To complicate things a wee bit more, I cannot tolerate having my feet covered by a blanket that is tucked under the mattress at the foot of the bed.  The uncovered feet became a necessity when I married.  My wife insisted that she could only
sleep with all windows shut, whereas up to that time I had always slept with an open window.  I offered as a compromise to have the window shut but the blanket must not be tucked in, at least not on my side of the bed, so my feet could be exposed.


When you take all of the above into consideration you hopefully can appreciate to some degree how significant it was for me to simply lie down on my back and immediately go to sleep on the showroom bed. Unless they spring a leak, the beds and mattresses made by Select Comfort are intended to last indefinitely as you are essentially supported by a rectangular bag of air.  I certainly have no regrets as, in the years since purchasing the bed, my back has never been better. 

Recently, my wife announced that she was interested in an adjustable bed which led to yet another situation requiring compromise. I was unwilling to trust my back to a different mattress but thankfully discovered, by way of the internet, that Select Comfort offered an adjustable frame onto which we could mount our current mattress.  To determine firsthand what was meant by the term "adjustable", we went to Pasadena to one of Select Comfort's 477 locations. Between my lower back concerns and my wife's penchant for space-age accessories, the combined cost of the original bed and the new frame exceeded what I paid for any of my first three automobiles.

During the initial two weeks with the new adjustable frame, my wife spent her first 45 minutes after coming to bed each night pushing the envelope.  The frame featured four different vibrating massage programs activated by a wireless remote with a glow-in-the-dark LCD dashboard independently controlling both the head and foot of the bed which you could "electronically adjust to your every whim." Frequently these whimsical sessions wouldn't begin until after I had gone to sleep.  Over these two weeks I developed at least a partial insight as to what it must be like for those held at Guantanamo.  

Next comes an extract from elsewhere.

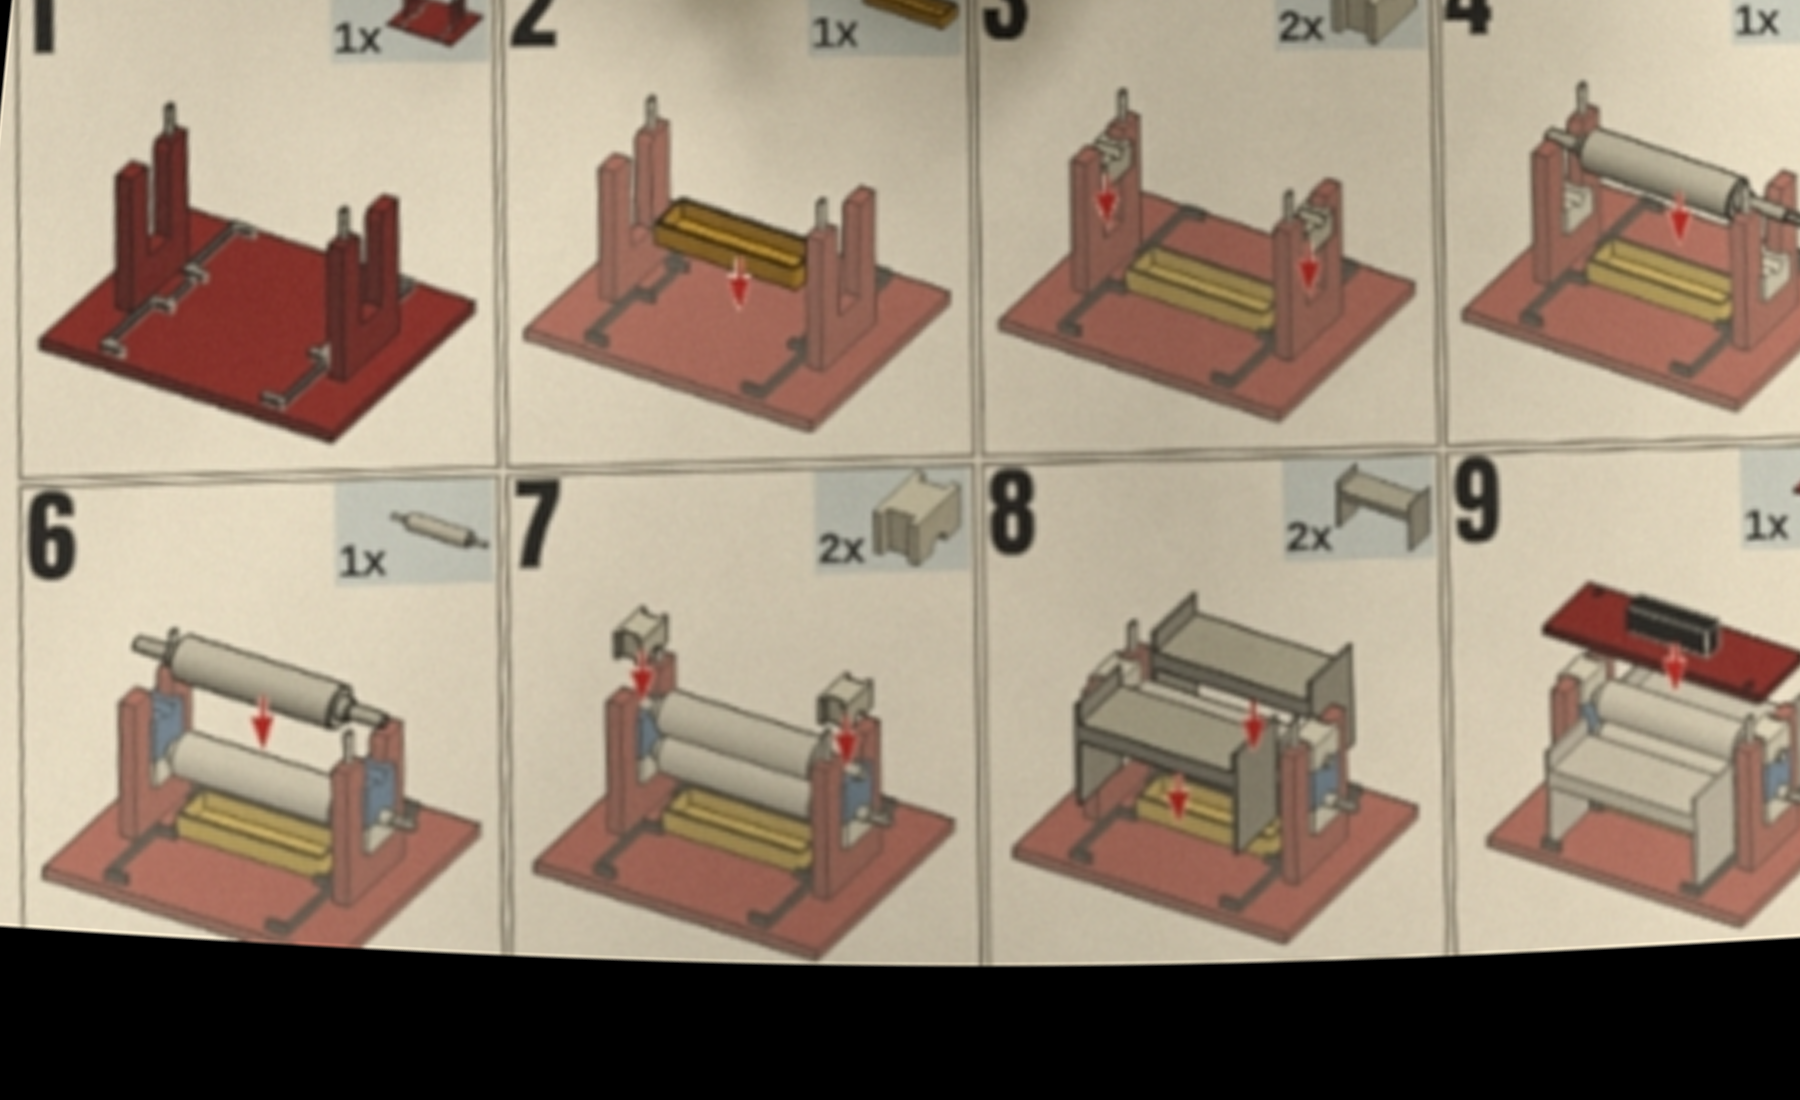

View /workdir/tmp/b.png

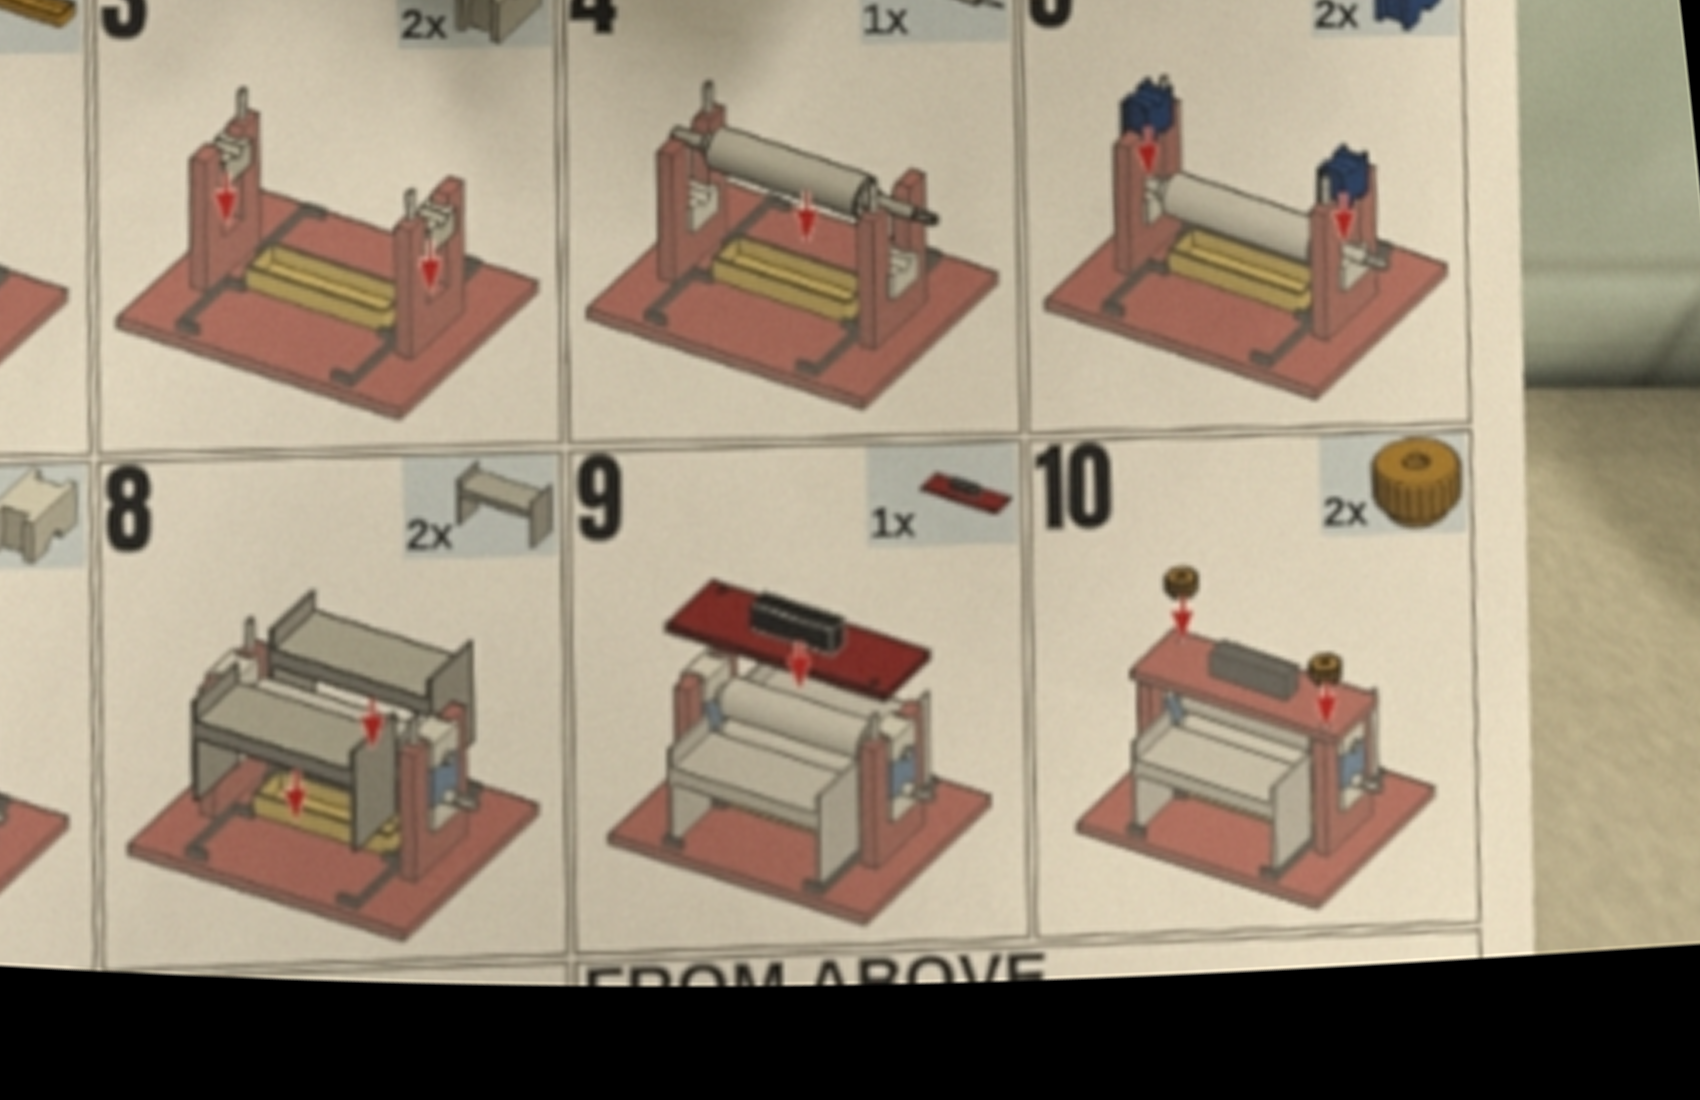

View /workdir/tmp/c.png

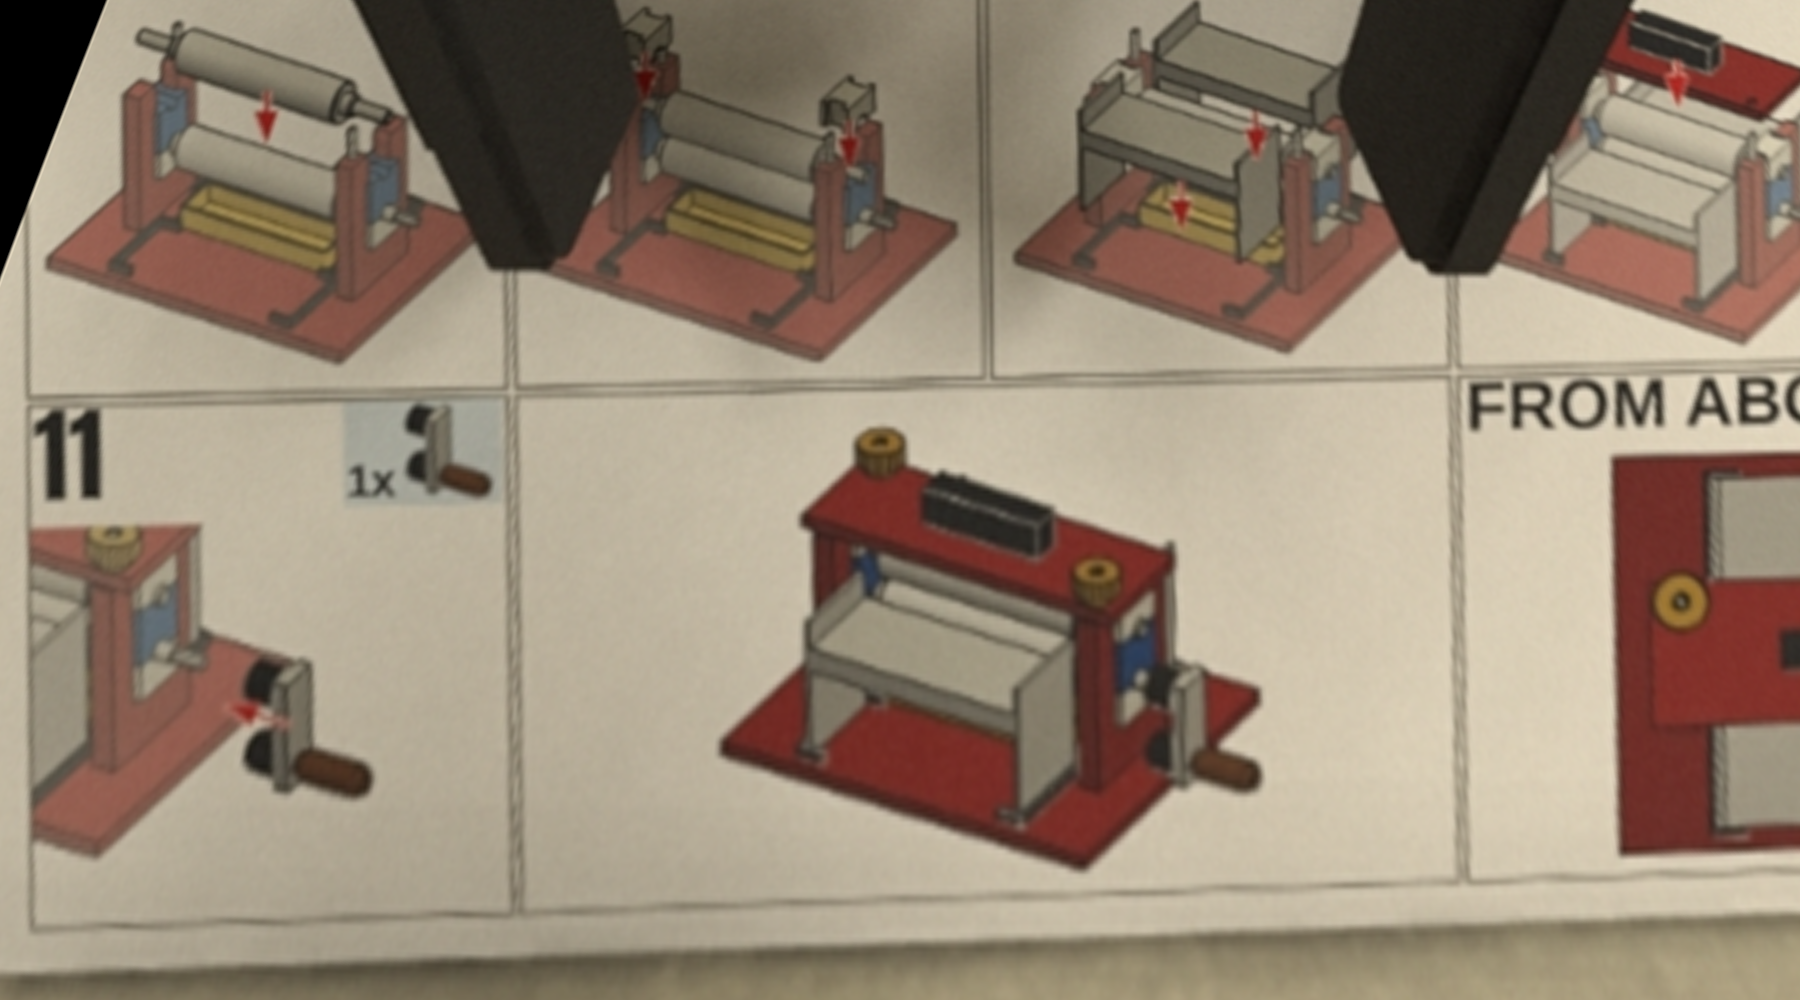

Each night when the interminable series of adjustments accompanied by the groaning of the electric motor finally came to rest, the north-to-south surface of the mattress resembled the seven hills of Rome.  My head was up, my butt down, knees up and feet down.  Much to my horror, at the conclusion of my wife's experimentation phase, this landscape turned out to be her go-to configuration.  I soon realized that it was physically impossible for the body of a human being to recline on its side on a Z-shaped north-to-south axis.  

Fortunately, over time I have developed a way to adapt topographically.  The solution is somewhat difficult to describe.  Simply put, it involves utilizing ridges and valleys that run east-to-west in addition to north-to-south, in which to nestle one's bodily parts such as neck, torso, limbs, etc.  The one remaining situation I have yet to resolve is the jarring affect of awakening each morning to find myself in the shape of a swastika.